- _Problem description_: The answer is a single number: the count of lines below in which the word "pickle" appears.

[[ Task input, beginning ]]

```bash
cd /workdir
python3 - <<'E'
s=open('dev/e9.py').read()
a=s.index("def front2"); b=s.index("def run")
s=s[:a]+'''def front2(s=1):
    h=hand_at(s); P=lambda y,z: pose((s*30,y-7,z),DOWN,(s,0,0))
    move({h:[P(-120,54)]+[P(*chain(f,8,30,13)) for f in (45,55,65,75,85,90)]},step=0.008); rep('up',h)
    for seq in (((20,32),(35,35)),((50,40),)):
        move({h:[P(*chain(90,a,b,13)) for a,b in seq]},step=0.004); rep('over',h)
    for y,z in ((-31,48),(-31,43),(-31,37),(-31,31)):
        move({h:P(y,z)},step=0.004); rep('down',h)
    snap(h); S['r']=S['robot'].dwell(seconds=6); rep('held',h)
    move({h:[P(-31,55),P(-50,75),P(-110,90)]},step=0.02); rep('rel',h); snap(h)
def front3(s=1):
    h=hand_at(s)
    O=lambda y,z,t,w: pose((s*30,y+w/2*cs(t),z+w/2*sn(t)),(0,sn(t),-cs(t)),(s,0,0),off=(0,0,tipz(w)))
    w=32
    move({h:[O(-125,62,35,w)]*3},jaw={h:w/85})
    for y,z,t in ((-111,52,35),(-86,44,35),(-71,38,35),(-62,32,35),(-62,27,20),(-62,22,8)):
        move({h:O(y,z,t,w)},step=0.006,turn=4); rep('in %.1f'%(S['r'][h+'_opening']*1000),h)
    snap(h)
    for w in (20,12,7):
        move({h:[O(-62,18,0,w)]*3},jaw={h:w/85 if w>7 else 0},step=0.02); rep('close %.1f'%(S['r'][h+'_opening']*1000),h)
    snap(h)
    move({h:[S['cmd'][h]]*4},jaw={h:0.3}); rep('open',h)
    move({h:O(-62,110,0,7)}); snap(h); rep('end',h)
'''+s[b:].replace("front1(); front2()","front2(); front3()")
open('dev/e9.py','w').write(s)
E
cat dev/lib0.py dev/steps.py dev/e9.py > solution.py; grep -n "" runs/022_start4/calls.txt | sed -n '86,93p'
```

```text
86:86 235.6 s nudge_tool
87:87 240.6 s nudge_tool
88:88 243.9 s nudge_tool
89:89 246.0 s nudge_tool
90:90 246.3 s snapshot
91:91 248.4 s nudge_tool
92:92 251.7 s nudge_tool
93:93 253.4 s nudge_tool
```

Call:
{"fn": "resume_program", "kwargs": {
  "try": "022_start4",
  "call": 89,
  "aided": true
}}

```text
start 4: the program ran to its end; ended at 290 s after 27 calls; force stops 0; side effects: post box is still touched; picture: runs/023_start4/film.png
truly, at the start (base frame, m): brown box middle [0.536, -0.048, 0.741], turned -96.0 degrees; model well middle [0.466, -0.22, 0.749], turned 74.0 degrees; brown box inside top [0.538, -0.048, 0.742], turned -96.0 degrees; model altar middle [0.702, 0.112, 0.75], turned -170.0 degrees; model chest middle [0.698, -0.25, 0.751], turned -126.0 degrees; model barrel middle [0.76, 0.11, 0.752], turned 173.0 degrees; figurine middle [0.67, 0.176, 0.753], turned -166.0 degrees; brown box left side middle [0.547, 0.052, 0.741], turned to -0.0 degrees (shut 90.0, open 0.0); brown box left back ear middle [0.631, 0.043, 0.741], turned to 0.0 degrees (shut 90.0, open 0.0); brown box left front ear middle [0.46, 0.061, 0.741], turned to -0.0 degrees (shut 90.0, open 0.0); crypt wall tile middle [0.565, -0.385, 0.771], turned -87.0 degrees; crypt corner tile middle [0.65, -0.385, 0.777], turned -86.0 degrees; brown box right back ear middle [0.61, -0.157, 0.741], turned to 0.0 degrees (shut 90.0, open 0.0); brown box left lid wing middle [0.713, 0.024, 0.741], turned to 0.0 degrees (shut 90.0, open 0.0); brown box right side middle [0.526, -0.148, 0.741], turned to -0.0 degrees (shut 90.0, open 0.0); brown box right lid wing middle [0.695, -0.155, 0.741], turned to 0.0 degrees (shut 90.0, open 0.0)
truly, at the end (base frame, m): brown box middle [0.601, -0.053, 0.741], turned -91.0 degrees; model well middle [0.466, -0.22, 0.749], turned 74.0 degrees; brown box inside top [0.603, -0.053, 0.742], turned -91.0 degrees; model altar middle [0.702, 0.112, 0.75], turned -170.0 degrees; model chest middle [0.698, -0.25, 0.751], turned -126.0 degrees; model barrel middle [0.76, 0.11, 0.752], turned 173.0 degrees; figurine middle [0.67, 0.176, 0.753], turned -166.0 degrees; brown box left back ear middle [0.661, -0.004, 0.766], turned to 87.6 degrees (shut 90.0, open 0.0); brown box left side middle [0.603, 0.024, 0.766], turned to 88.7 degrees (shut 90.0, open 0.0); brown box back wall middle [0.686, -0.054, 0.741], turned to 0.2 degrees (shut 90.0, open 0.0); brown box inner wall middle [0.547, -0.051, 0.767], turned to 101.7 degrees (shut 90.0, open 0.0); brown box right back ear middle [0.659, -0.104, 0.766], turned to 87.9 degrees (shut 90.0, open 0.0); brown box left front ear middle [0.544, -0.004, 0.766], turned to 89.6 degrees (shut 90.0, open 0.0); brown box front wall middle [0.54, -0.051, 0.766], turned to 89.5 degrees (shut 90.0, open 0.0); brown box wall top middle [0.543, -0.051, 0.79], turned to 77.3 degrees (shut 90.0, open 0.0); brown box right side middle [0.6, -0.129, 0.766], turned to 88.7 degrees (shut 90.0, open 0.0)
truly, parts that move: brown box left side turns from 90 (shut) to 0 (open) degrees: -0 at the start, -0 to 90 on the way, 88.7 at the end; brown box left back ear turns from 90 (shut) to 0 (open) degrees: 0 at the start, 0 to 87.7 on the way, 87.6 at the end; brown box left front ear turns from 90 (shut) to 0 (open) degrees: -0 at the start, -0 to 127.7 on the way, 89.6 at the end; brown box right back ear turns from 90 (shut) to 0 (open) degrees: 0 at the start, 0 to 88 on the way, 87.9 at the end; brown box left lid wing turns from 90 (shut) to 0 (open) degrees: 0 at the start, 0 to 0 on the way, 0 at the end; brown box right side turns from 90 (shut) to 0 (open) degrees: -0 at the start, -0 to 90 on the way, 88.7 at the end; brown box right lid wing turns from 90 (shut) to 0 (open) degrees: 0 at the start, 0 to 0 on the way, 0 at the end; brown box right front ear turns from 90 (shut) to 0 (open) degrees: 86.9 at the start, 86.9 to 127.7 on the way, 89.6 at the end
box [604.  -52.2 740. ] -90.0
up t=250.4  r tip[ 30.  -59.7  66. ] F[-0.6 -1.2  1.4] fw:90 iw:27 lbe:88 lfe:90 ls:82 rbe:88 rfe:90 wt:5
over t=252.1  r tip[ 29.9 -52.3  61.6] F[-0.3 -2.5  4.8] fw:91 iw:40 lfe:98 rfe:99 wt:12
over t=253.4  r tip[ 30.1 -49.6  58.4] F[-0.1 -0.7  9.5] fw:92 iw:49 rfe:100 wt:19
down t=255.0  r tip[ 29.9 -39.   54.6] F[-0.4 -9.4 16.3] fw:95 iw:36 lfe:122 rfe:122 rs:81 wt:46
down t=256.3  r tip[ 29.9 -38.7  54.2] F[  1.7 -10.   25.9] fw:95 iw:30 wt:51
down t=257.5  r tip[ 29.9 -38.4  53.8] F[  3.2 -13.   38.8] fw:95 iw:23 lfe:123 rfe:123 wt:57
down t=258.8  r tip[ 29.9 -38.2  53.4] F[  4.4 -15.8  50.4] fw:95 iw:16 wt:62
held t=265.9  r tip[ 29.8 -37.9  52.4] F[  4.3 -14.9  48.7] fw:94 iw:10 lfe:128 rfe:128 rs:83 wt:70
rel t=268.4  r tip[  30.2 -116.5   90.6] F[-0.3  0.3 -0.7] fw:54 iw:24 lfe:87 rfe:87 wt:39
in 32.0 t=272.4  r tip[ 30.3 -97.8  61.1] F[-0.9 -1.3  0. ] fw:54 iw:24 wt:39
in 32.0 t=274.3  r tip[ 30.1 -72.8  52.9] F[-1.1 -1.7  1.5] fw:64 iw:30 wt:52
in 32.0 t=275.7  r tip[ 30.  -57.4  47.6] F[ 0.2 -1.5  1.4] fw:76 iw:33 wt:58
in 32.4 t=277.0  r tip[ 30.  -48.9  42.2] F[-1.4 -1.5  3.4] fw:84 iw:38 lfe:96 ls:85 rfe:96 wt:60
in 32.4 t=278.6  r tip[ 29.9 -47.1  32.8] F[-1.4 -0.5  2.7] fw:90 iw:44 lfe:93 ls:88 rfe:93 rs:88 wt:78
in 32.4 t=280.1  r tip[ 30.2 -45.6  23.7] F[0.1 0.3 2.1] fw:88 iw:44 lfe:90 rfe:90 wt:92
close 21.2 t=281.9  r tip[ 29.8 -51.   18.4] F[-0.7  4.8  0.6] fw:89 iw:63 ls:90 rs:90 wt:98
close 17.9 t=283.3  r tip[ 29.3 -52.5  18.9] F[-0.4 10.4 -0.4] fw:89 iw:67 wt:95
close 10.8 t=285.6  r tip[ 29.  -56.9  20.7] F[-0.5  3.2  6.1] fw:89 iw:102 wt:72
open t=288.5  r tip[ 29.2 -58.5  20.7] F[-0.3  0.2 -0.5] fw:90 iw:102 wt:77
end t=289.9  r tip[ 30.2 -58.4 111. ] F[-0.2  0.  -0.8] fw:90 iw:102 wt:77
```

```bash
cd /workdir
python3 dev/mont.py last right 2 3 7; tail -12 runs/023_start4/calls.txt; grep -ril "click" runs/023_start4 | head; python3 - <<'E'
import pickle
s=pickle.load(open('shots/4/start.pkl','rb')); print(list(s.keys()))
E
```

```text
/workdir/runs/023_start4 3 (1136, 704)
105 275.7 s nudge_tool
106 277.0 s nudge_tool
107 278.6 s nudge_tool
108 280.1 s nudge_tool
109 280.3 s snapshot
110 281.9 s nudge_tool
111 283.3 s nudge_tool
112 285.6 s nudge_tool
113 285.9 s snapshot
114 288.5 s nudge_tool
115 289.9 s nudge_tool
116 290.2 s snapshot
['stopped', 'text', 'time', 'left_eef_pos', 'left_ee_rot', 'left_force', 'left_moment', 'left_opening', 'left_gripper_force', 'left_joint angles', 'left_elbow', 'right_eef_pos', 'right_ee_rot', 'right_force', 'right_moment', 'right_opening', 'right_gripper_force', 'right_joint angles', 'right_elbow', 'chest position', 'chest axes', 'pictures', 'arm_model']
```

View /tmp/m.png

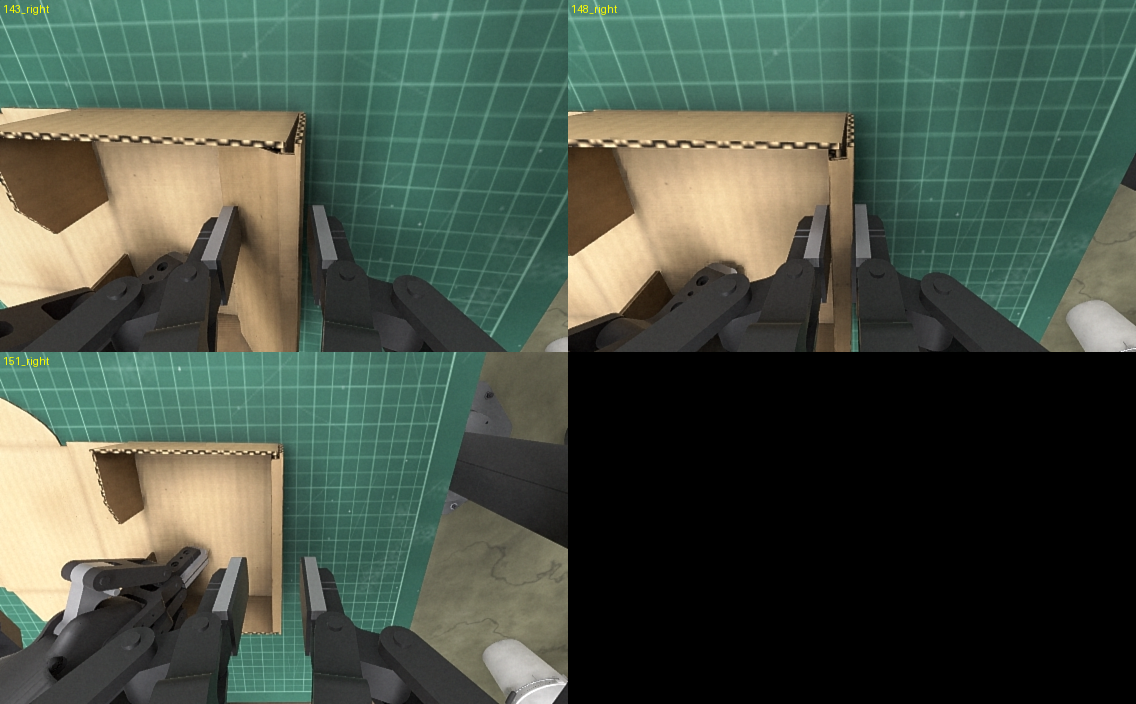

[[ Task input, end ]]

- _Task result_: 2